In Hasbrouck Heights last month a municipal judge ruled that a family could not provide temporary shelter to a client of KIDS, a nonprofit center that treats teen-agers with behavioral problems. And last week intolerance spread to Lodi, where the building inspector cited a landlord and two tenants for running an illegal boardinghouse for KIDS of Bergen County.

The instigator of both these actions is a group that calls itself RAID --Residents Against Indiscriminate Development. But development is not really RAID's concern. Its object is to rid a town of unwanted newcomers the same way its namesake gets rid of insects.

RAID's current target is KIDS, which treats young people 12-22 for drug, alcohol, eating, and other compulsive disorders. KIDS is a private organization that charges up to $700 for treating a youngster. Youngsters who are accepted for treatment are initially housed with a host family --usually one that has a teen-ager in a more advanced stage of KIDS treatment. This house-guest relationship lasts at least a week, and there is no charge. It is rare that there are more than two guests at a time in a receiving home.

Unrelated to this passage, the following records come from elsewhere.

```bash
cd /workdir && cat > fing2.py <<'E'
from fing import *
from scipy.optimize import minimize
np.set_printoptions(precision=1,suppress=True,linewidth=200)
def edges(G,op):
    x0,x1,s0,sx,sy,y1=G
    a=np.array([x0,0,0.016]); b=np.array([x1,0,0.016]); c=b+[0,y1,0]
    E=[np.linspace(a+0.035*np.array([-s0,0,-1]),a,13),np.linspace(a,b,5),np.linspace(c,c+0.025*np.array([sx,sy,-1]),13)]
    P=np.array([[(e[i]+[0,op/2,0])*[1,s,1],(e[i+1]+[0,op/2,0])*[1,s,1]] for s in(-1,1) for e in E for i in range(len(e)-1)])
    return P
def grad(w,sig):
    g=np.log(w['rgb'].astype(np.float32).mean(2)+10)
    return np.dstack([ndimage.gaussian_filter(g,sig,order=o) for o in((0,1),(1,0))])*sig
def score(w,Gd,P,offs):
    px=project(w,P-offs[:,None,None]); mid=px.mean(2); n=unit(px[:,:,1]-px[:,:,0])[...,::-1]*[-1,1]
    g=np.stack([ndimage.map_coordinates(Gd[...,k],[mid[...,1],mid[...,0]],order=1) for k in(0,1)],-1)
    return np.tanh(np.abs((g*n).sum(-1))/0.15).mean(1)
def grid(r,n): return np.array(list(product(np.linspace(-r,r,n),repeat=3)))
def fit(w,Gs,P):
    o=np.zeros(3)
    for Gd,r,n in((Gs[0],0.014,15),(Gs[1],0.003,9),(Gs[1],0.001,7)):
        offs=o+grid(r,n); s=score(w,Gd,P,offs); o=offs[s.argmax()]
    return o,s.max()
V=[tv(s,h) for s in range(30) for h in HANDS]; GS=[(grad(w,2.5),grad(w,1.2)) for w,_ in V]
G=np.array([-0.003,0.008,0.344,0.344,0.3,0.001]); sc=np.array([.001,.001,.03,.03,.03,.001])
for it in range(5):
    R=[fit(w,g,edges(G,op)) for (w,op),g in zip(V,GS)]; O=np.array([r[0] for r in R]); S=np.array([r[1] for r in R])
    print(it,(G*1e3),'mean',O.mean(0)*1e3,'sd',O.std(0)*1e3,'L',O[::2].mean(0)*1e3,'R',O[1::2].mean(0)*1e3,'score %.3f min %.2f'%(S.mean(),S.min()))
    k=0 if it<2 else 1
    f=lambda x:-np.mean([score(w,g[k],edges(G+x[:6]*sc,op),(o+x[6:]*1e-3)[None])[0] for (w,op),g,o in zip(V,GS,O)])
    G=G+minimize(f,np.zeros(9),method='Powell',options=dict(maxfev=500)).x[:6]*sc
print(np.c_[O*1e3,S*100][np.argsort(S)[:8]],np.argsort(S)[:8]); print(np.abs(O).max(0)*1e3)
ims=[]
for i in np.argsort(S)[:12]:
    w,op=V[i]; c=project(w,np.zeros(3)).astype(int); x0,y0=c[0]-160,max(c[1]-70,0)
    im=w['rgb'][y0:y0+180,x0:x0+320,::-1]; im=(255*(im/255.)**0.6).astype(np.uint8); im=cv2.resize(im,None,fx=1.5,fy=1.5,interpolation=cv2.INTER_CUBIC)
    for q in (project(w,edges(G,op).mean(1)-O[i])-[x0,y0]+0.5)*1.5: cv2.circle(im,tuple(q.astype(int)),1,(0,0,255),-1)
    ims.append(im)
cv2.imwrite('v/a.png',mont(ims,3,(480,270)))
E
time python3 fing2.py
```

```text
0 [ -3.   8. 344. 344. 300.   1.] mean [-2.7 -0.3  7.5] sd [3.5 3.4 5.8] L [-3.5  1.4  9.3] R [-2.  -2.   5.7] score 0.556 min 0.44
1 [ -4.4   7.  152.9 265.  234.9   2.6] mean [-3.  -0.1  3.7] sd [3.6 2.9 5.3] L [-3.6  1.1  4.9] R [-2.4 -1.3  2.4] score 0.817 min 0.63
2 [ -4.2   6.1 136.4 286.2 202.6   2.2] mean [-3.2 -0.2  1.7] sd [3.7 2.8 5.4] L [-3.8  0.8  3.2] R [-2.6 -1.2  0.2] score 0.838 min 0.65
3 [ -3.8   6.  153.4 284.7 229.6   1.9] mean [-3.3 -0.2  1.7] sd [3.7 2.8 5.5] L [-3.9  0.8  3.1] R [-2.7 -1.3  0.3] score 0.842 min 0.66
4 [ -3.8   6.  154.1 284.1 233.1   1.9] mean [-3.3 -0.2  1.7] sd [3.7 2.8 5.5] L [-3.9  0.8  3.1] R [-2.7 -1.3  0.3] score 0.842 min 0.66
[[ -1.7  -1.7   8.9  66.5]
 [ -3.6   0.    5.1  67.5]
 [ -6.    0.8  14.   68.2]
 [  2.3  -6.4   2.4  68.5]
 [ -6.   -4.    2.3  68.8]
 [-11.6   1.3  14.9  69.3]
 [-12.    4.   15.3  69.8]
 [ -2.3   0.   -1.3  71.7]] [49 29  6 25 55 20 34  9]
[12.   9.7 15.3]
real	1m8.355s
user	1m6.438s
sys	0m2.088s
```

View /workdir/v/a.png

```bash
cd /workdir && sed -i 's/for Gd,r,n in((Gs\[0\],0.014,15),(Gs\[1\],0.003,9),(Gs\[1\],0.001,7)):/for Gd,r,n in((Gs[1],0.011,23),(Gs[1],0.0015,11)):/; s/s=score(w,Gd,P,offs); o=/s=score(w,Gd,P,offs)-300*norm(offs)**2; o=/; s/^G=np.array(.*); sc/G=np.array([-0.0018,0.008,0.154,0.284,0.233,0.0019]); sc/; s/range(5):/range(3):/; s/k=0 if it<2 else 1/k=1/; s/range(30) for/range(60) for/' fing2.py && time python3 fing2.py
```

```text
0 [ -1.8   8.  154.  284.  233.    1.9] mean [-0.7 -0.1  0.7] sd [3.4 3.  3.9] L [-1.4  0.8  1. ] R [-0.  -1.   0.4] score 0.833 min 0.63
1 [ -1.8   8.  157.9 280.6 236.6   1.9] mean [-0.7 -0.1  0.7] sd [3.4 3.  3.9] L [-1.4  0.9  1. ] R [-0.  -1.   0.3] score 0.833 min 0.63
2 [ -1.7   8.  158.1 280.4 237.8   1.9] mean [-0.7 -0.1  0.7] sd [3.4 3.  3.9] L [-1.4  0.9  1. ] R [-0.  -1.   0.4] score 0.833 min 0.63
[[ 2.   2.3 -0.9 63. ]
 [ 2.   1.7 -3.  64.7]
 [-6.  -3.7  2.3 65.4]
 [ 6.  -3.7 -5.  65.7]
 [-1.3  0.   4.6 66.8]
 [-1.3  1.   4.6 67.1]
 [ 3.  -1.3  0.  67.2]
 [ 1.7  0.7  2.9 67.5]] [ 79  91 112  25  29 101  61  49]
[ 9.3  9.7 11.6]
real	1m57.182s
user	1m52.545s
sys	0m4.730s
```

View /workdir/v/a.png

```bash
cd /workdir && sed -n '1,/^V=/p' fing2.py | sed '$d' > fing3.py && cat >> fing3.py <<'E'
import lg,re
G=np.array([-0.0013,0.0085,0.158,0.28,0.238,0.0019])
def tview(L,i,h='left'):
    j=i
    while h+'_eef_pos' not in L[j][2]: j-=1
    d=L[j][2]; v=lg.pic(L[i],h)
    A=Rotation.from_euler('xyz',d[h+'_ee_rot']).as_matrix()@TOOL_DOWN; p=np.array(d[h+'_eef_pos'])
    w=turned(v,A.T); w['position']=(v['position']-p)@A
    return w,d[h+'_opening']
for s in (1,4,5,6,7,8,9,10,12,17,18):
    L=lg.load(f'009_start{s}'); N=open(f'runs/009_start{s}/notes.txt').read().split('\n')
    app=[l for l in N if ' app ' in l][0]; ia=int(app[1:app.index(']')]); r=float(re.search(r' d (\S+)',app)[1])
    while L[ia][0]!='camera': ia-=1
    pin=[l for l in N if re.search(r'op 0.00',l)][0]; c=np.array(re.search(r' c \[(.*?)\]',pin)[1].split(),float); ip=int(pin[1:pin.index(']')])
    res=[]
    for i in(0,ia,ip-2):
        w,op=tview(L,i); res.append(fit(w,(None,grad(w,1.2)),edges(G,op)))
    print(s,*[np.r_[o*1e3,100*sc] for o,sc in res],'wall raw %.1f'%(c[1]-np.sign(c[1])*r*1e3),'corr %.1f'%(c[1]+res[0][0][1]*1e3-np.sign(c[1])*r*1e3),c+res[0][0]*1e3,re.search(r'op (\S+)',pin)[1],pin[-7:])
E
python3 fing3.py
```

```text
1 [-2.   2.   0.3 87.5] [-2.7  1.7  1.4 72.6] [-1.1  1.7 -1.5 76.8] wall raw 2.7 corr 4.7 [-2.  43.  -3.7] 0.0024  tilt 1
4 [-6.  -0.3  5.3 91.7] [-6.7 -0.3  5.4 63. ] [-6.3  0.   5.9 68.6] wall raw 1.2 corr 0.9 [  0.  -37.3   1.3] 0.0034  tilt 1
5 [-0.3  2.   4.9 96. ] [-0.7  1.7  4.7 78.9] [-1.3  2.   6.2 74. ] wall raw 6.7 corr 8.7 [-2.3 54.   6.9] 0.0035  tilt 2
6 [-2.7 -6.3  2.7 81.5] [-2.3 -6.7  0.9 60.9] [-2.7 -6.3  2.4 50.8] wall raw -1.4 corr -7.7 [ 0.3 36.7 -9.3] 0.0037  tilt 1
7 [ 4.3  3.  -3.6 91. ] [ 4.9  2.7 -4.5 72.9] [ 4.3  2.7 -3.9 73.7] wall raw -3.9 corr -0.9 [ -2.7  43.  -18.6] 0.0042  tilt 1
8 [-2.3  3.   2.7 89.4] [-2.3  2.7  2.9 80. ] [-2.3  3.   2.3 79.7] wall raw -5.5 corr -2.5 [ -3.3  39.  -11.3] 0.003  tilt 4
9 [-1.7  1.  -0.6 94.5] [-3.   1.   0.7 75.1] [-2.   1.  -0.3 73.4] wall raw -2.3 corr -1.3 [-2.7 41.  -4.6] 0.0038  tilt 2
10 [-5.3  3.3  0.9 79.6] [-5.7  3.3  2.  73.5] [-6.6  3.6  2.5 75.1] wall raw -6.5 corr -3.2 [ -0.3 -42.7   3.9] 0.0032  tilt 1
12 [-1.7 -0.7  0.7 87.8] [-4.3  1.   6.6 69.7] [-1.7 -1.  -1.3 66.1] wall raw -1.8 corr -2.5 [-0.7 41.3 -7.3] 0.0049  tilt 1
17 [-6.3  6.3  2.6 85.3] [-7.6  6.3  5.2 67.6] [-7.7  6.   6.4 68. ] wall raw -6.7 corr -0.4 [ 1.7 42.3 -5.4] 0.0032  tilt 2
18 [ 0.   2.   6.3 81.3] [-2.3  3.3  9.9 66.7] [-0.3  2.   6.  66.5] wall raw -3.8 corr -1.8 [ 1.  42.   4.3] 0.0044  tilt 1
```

But the people in Lodi and Hasbrouck Heights who are complaining refuse to acknowledge that. They are blinded by fear. RAID charged that there were at least eight kids in the Hasbrouck Heights house. Testimony at the trial established that as many as four youngsters had stayed overnight, but this happened during an emergency. One man testified that when he saw a black boy visit the house he knew he had to act. And one Lodi man, apparently afraid of kids who had been drug users, said, "The kids there are noisy. One of them ran away through my yard the other day. What if my wife or daughter had been out there when that happened?"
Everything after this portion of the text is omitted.